Caton knew only that they existed.
Richard sat down in his bunker that evening and made a formal request to Brigade that the periscope should be investigated and, if practical, made on a small scale to be installed in the trenches. He sat down to another letter to Primrose, including a drawing of what he was thinking of.
‘Not much of an artist, my dear love. If I was, I would draw a picture of you to put up on my wall.’
He wondered if it was true that absence made the heart grow fonder, as they insisted. Certainly, he missed her. He suspected he was in love, which was rather strange and more than a little pleasing. He had long feared that he was a cold, heartless sort of person; it seemed that he was not.
“Paisley, could you get me a mug of tea, please.”
“Coming up, sir. Do you want a sandwich with it? I got hold of some Branston pickles and a can of the good ham this morning, sir. Bread is fresh today as well and I got some butter.”
“Well done, Paisley! If it cost anything, take the money from the drawer.”

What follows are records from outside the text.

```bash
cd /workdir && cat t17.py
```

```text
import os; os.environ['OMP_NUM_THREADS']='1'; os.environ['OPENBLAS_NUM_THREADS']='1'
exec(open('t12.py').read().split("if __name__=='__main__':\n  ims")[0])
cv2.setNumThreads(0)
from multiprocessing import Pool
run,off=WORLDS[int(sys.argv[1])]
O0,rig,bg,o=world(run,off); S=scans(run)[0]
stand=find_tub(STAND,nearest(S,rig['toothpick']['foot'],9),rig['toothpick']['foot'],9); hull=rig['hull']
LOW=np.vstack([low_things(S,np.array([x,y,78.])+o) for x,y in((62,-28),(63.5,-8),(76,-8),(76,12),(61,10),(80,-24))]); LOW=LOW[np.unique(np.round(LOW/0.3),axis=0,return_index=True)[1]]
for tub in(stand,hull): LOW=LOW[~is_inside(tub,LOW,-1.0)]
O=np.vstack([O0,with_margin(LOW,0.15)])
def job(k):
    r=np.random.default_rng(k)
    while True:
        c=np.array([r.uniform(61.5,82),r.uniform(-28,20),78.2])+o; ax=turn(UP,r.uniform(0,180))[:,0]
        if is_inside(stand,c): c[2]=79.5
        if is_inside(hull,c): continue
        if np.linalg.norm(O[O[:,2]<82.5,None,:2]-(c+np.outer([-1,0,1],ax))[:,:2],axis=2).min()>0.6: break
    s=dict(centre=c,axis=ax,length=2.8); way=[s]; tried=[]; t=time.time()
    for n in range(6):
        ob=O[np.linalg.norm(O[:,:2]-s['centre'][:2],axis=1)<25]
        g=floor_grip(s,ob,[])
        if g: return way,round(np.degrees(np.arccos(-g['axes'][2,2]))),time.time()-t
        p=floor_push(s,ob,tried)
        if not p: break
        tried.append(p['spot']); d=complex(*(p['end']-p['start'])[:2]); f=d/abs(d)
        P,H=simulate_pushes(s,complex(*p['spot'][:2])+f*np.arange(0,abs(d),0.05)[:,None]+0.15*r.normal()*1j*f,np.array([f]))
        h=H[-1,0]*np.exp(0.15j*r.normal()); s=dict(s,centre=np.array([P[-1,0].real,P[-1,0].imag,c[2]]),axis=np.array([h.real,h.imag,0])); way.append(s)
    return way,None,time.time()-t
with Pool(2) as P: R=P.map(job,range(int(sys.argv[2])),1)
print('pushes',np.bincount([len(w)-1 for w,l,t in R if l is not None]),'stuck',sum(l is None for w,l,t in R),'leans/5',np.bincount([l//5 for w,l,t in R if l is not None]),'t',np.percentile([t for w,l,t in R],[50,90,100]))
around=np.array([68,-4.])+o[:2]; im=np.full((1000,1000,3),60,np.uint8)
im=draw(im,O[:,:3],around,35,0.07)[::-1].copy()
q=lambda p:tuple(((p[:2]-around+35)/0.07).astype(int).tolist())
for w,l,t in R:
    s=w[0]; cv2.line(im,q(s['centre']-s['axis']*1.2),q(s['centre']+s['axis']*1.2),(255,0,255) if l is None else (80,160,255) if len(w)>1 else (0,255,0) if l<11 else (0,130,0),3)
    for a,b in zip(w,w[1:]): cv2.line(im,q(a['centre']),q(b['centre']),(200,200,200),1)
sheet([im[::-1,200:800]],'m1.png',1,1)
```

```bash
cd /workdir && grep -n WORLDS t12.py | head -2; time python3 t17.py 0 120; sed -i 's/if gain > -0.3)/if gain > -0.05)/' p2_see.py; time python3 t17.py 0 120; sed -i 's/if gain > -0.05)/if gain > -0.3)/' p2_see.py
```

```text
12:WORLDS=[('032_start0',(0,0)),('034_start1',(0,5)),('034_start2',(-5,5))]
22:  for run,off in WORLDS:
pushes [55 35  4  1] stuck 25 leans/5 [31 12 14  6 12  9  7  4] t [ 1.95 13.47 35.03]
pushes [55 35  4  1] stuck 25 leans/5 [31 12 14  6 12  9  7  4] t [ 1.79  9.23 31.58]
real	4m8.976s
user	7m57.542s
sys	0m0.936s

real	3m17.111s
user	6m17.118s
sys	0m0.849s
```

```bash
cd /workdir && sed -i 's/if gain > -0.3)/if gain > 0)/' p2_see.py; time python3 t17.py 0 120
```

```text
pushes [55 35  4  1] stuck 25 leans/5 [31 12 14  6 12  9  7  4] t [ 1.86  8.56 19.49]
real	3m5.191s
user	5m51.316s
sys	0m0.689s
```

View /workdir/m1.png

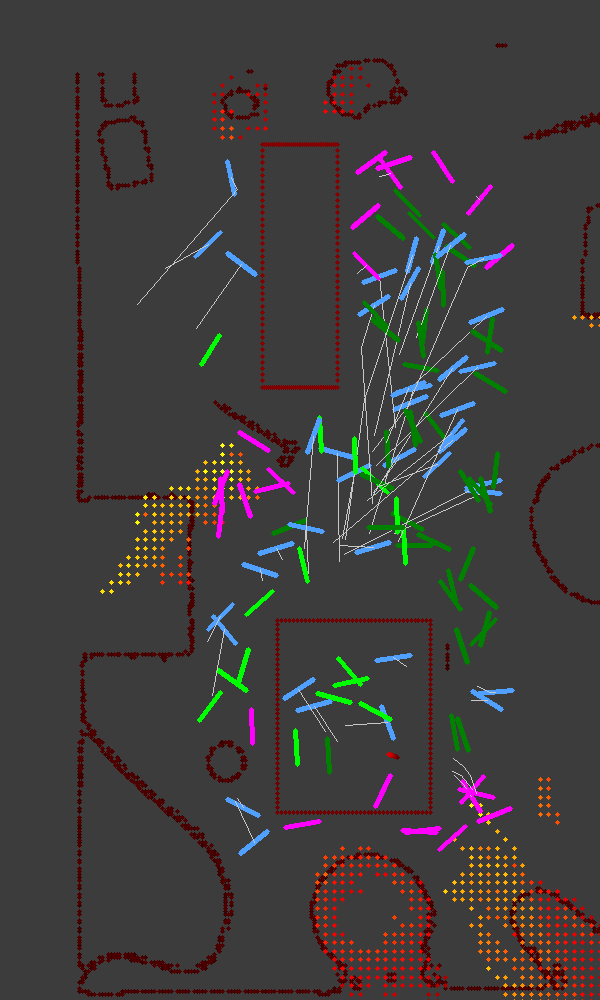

Richard always kept a mixture of half sovereigns and francs to hand, never more than about ten pounds, topping it up when necessary. Paisley knew to use the cash if the opportunity arose for a little black-marketeering and could be trusted absolutely not to abuse the liberty – he would never do more than pick up the odd bottle of ‘vanrouge’ for himself, spending no more than sixpence once or at most twice a week.
“No need, sir. Came in as a favour, sir. The bloke what supplied the ‘Major with the blankets came across a case of each and sent them up to him gratis, being an old friend.”
Richard wondered what the quid pro quo had been. He also knew that it was none of his business. He would not ask, would not be told the truth if he did.
“What’s the buzz, Paisley?”
“General French to go next week, sir. Haig to take over. Bit of a shake up but none in our corps, sir. We go out of the line the week after, get Christmas in reserve, sir.”
The chances were that Paisley’s information was accurate.
“No leave this time round, sir. We gets a chance in February, one week for the men, two or three for the officers. Conscripts start coming in middle of March.”
“We need the men, Paisley.”
“They’ll be no problem, sir. They’ll knuckle under, see if they don’t!”
If that was the opinion of the senior men and the sergeants, it would do for Richard. They were the ones who would have the direct work of making the unwilling bodies fit in.
“Done it before, sir. Half the poor sods what came out to South Africa didn’t really want to but everybody else in the street was volunteering and they’d look yellow if they didn’t too. They fitted in, was just as brave as the rest.”
Richard was much of the opinion that bravery was no more than a matter of circumstance, more often than not. He was a hero, officially, and knew how it had come about.
“Good. That’s one less problem to worry about.”
That left him with the unending concern, the need to nurture an offensive spirit in the men. Standing in a trench, doing nothing other than wait, was destructive of morale. The old trench raids were no longer practical. He had to do something.